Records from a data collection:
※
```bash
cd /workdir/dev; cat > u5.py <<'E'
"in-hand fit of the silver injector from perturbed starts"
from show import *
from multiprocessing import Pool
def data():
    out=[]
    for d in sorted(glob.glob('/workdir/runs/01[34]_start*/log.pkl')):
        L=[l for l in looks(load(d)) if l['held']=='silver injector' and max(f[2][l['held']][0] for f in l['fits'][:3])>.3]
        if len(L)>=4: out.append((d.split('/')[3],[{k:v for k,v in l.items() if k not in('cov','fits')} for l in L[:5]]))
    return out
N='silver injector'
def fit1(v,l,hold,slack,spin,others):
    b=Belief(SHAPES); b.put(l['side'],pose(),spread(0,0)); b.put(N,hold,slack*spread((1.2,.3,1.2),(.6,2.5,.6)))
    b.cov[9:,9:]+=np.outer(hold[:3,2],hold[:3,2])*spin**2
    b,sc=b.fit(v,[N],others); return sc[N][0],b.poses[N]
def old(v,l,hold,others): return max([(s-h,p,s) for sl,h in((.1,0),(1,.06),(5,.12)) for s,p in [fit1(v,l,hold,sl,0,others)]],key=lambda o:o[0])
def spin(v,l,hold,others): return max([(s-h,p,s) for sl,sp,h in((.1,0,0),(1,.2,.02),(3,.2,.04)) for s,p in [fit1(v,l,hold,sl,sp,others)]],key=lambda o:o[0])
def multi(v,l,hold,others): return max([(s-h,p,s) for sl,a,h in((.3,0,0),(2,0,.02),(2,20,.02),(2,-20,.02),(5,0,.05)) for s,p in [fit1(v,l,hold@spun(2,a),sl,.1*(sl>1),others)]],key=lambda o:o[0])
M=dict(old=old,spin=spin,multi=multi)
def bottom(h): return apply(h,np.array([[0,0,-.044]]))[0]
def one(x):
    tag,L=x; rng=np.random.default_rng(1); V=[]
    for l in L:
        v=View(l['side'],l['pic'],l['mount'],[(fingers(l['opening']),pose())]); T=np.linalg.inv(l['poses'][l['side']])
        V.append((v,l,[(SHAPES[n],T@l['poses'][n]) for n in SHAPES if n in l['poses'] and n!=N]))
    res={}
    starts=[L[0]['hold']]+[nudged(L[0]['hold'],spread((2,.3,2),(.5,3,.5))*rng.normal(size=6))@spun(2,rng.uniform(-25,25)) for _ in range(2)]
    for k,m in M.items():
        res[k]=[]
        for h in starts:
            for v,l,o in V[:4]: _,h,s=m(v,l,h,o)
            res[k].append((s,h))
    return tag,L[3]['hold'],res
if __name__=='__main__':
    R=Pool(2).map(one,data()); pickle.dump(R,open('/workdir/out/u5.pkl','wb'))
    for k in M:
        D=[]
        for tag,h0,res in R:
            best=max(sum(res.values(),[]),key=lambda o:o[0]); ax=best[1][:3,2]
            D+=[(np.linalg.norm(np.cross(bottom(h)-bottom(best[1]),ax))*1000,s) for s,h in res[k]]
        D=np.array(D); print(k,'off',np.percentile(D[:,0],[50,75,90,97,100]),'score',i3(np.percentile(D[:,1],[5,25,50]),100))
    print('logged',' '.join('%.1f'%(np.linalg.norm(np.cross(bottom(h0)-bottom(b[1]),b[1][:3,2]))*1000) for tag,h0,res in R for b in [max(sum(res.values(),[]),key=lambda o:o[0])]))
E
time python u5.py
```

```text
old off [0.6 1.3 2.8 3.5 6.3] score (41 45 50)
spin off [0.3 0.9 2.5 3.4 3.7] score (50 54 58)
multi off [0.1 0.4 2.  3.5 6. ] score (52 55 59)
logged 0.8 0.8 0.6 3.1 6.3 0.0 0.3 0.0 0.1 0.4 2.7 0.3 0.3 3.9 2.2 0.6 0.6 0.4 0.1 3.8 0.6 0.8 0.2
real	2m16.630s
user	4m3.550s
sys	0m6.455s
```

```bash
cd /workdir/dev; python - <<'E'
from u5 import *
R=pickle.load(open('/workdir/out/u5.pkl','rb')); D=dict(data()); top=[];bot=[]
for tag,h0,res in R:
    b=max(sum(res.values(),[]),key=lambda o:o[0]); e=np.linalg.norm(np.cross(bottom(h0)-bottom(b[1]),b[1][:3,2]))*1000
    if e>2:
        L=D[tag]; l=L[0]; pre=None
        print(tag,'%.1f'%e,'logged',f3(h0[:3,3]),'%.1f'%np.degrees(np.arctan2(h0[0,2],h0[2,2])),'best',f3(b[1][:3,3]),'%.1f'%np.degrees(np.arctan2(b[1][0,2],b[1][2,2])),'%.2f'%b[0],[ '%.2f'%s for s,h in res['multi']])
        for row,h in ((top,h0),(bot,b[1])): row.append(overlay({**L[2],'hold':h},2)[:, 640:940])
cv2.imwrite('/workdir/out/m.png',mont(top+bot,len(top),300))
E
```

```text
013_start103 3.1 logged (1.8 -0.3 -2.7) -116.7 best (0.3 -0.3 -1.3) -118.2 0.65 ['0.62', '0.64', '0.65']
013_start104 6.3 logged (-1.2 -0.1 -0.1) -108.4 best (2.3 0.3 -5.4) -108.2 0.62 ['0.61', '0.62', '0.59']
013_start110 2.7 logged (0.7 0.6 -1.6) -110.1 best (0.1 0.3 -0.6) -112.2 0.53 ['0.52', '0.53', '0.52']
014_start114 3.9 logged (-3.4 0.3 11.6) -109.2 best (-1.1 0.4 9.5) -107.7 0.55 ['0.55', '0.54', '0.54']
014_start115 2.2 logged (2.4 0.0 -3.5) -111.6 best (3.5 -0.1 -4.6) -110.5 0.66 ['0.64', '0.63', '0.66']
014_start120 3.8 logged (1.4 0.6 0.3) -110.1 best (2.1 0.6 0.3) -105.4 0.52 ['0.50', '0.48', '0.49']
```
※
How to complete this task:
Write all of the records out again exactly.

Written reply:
```bash
cd /workdir/dev; cat > u5.py <<'E'
"in-hand fit of the silver injector from perturbed starts"
from show import *
from multiprocessing import Pool
def data():
    out=[]
    for d in sorted(glob.glob('/workdir/runs/01[34]_start*/log.pkl')):
        L=[l for l in looks(load(d)) if l['held']=='silver injector' and max(f[2][l['held']][0] for f in l['fits'][:3])>.3]
        if len(L)>=4: out.append((d.split('/')[3],[{k:v for k,v in l.items() if k not in('cov','fits')} for l in L[:5]]))
    return out
N='silver injector'
def fit1(v,l,hold,slack,spin,others):
    b=Belief(SHAPES); b.put(l['side'],pose(),spread(0,0)); b.put(N,hold,slack*spread((1.2,.3,1.2),(.6,2.5,.6)))
    b.cov[9:,9:]+=np.outer(hold[:3,2],hold[:3,2])*spin**2
    b,sc=b.fit(v,[N],others); return sc[N][0],b.poses[N]
def old(v,l,hold,others): return max([(s-h,p,s) for sl,h in((.1,0),(1,.06),(5,.12)) for s,p in [fit1(v,l,hold,sl,0,others)]],key=lambda o:o[0])
def spin(v,l,hold,others): return max([(s-h,p,s) for sl,sp,h in((.1,0,0),(1,.2,.02),(3,.2,.04)) for s,p in [fit1(v,l,hold,sl,sp,others)]],key=lambda o:o[0])
def multi(v,l,hold,others): return max([(s-h,p,s) for sl,a,h in((.3,0,0),(2,0,.02),(2,20,.02),(2,-20,.02),(5,0,.05)) for s,p in [fit1(v,l,hold@spun(2,a),sl,.1*(sl>1),others)]],key=lambda o:o[0])
M=dict(old=old,spin=spin,multi=multi)
def bottom(h): return apply(h,np.array([[0,0,-.044]]))[0]
def one(x):
    tag,L=x; rng=np.random.default_rng(1); V=[]
    for l in L:
        v=View(l['side'],l['pic'],l['mount'],[(fingers(l['opening']),pose())]); T=np.linalg.inv(l['poses'][l['side']])
        V.append((v,l,[(SHAPES[n],T@l['poses'][n]) for n in SHAPES if n in l['poses'] and n!=N]))
    res={}
    starts=[L[0]['hold']]+[nudged(L[0]['hold'],spread((2,.3,2),(.5,3,.5))*rng.normal(size=6))@spun(2,rng.uniform(-25,25)) for _ in range(2)]
    for k,m in M.items():
        res[k]=[]
        for h in starts:
            for v,l,o in V[:4]: _,h,s=m(v,l,h,o)
            res[k].append((s,h))
    return tag,L[3]['hold'],res
if __name__=='__main__':
    R=Pool(2).map(one,data()); pickle.dump(R,open('/workdir/out/u5.pkl','wb'))
    for k in M:
        D=[]
        for tag,h0,res in R:
            best=max(sum(res.values(),[]),key=lambda o:o[0]); ax=best[1][:3,2]
            D+=[(np.linalg.norm(np.cross(bottom(h)-bottom(best[1]),ax))*1000,s) for s,h in res[k]]
        D=np.array(D); print(k,'off',np.percentile(D[:,0],[50,75,90,97,100]),'score',i3(np.percentile(D[:,1],[5,25,50]),100))
    print('logged',' '.join('%.1f'%(np.linalg.norm(np.cross(bottom(h0)-bottom(b[1]),b[1][:3,2]))*1000) for tag,h0,res in R for b in [max(sum(res.values(),[]),key=lambda o:o[0])]))
E
time python u5.py
```

```text
old off [0.6 1.3 2.8 3.5 6.3] score (41 45 50)
spin off [0.3 0.9 2.5 3.4 3.7] score (50 54 58)
multi off [0.1 0.4 2.  3.5 6. ] score (52 55 59)
logged 0.8 0.8 0.6 3.1 6.3 0.0 0.3 0.0 0.1 0.4 2.7 0.3 0.3 3.9 2.2 0.6 0.6 0.4 0.1 3.8 0.6 0.8 0.2
real	2m16.630s
user	4m3.550s
sys	0m6.455s
```

```bash
cd /workdir/dev; python - <<'E'
from u5 import *
R=pickle.load(open('/workdir/out/u5.pkl','rb')); D=dict(data()); top=[];bot=[]
for tag,h0,res in R:
    b=max(sum(res.values(),[]),key=lambda o:o[0]); e=np.linalg.norm(np.cross(bottom(h0)-bottom(b[1]),b[1][:3,2]))*1000
    if e>2:
        L=D[tag]; l=L[0]; pre=None
        print(tag,'%.1f'%e,'logged',f3(h0[:3,3]),'%.1f'%np.degrees(np.arctan2(h0[0,2],h0[2,2])),'best',f3(b[1][:3,3]),'%.1f'%np.degrees(np.arctan2(b[1][0,2],b[1][2,2])),'%.2f'%b[0],[ '%.2f'%s for s,h in res['multi']])
        for row,h in ((top,h0),(bot,b[1])): row.append(overlay({**L[2],'hold':h},2)[:, 640:940])
cv2.imwrite('/workdir/out/m.png',mont(top+bot,len(top),300))
E
```

```text
013_start103 3.1 logged (1.8 -0.3 -2.7) -116.7 best (0.3 -0.3 -1.3) -118.2 0.65 ['0.62', '0.64', '0.65']
013_start104 6.3 logged (-1.2 -0.1 -0.1) -108.4 best (2.3 0.3 -5.4) -108.2 0.62 ['0.61', '0.62', '0.59']
013_start110 2.7 logged (0.7 0.6 -1.6) -110.1 best (0.1 0.3 -0.6) -112.2 0.53 ['0.52', '0.53', '0.52']
014_start114 3.9 logged (-3.4 0.3 11.6) -109.2 best (-1.1 0.4 9.5) -107.7 0.55 ['0.55', '0.54', '0.54']
014_start115 2.2 logged (2.4 0.0 -3.5) -111.6 best (3.5 -0.1 -4.6) -110.5 0.66 ['0.64', '0.63', '0.66']
014_start120 3.8 logged (1.4 0.6 0.3) -110.1 best (2.1 0.6 0.3) -105.4 0.52 ['0.50', '0.48', '0.49']
```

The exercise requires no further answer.